Dans sa cuisine de Chelsea, elle élabore différentes recettes de macarons, les confectionne et commence à les vendre sur Internet. Petit à petit, les commandes suivent et la première boutique voit le jour.
Tanya Ngangan n’était pas prédestinée au macaron. Son père, dans le bâtiment, et sa mère, dans la restauration, tous deux Thaïlandais, ont émigré aux États-Unis et se sont rencontrés à Boston. La cadette de la famille -elle a une sœur scientifique qui habite Atlanta- y est née et y a grandi avant de rejoindre New York et l’université de Syracuse. Elle y suit des études d’informatique avant de changer d’avis et de se tourner vers “un métier plus créatif”. En 2004, une envie de changement l’amène à Paris. Elle y rencontre Alexandre, un soir de danse au Barrio Latino et y étudie la mode à l’école Mod’Art International. Finalement, elle n’y trouve pas son compte non plus et décide, un an plus tard, d’explorer une autre voie: “Je me suis trouvée une passion pour la pâtisserie.” Plus particulièrement pour les macarons.

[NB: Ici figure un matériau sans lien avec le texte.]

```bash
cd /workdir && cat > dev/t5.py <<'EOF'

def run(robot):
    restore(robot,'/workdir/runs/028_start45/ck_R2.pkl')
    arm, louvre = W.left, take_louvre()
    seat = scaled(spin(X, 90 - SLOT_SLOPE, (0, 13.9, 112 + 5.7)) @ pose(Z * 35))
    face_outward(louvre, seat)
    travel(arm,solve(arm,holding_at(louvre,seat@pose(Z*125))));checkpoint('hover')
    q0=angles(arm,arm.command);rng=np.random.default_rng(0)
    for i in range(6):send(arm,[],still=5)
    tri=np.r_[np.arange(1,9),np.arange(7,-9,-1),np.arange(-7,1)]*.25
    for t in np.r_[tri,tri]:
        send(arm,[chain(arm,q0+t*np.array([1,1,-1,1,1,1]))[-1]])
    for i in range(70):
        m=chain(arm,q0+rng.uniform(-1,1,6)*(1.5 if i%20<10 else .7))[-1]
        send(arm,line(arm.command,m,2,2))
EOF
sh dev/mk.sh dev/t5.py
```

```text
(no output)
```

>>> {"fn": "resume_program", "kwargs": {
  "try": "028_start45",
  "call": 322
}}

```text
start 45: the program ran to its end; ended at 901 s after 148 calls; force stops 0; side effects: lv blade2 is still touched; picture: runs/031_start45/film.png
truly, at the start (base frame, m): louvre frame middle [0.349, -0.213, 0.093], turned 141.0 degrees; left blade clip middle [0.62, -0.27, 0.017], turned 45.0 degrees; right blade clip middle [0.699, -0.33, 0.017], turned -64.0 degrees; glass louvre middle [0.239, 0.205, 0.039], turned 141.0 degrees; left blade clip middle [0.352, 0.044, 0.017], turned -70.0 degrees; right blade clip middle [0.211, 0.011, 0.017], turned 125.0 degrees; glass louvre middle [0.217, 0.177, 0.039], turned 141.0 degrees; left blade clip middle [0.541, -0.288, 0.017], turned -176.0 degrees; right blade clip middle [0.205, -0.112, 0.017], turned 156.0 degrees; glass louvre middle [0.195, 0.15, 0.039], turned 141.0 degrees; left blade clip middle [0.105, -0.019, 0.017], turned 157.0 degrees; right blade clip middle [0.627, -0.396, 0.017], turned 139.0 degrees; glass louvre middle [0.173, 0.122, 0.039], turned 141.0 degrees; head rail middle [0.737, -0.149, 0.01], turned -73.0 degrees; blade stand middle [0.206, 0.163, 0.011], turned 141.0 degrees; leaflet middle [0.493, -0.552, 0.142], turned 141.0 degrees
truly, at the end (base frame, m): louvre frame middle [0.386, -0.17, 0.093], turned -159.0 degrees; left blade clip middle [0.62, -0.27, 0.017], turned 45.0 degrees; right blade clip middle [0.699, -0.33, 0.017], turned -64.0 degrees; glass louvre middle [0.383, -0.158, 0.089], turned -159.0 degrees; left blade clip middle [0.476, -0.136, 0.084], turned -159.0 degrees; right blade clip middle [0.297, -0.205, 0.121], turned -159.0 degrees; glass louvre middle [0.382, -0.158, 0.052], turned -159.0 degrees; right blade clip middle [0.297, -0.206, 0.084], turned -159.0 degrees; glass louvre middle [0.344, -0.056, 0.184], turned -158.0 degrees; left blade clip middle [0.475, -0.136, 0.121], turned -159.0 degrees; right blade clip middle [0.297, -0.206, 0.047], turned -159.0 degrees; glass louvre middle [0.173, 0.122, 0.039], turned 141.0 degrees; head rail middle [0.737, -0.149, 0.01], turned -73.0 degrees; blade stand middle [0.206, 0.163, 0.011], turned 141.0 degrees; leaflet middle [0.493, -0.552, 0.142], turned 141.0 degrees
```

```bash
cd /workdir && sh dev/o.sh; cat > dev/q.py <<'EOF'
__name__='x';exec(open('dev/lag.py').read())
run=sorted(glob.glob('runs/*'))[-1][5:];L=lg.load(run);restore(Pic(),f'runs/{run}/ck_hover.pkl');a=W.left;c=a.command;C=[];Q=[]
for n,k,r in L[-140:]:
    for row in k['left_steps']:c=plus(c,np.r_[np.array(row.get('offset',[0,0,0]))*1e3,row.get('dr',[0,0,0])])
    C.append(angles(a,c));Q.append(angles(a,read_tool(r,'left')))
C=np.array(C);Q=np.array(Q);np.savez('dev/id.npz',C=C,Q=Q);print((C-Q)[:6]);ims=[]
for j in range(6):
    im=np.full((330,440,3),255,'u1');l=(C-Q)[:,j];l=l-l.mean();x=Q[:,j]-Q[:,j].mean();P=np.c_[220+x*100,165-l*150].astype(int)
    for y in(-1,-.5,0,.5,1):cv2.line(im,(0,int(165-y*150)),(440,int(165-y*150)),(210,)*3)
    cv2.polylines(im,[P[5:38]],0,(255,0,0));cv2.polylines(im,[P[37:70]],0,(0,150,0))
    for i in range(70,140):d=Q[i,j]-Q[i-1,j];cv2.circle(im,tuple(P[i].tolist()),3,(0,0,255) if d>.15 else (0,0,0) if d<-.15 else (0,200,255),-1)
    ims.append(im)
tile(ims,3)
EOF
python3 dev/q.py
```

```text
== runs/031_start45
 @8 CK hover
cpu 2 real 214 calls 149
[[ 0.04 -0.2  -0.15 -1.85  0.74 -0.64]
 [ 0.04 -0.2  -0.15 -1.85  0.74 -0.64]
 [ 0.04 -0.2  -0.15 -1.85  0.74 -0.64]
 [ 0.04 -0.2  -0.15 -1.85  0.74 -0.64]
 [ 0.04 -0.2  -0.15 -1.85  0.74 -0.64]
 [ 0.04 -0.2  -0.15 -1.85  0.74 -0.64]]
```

© Capucine Bailly / Cheek Magazine
Elle se souvient parfaitement de la première fois qu’elle en a vus: “C’était place de la Madeleine dans la vitrine de Fauchon et je ne savais même pas ce que c’était mais je me suis dit que c’était ça que je voulais faire!” Et comme Tanya Ngangan est du genre à aller droit au but, elle passe un an à l’école Le Cordon Bleu dans le 15ème arrondissement et fait un stage de quelques mois chez Fauchon. De retour à New York, la jeune femme a déjà son idée en tête, elle va monter sa propre entreprise. Une fois la galère du business plan derrière elle, elle se met à travailler de chez elle. Dans sa cuisine de Chelsea, elle élabore différentes recettes de macarons, les confectionne et commence à les vendre sur Internet. Petit à petit, les commandes suivent et la première boutique voit le jour. Depuis l’été dernier, Bisousciao en compte une deuxième située sur Bleecker Street dans Greenwich Village. Aujourd’hui, les deux commerces affichent un joli chiffre d’affaires. Entre 800 et 1500 macarons sortent chaque jour des cuisines. Tanya Ngangan ne compte pas s’arrêter là et rêve la nuit à des franchises à Boston ou Los Angeles.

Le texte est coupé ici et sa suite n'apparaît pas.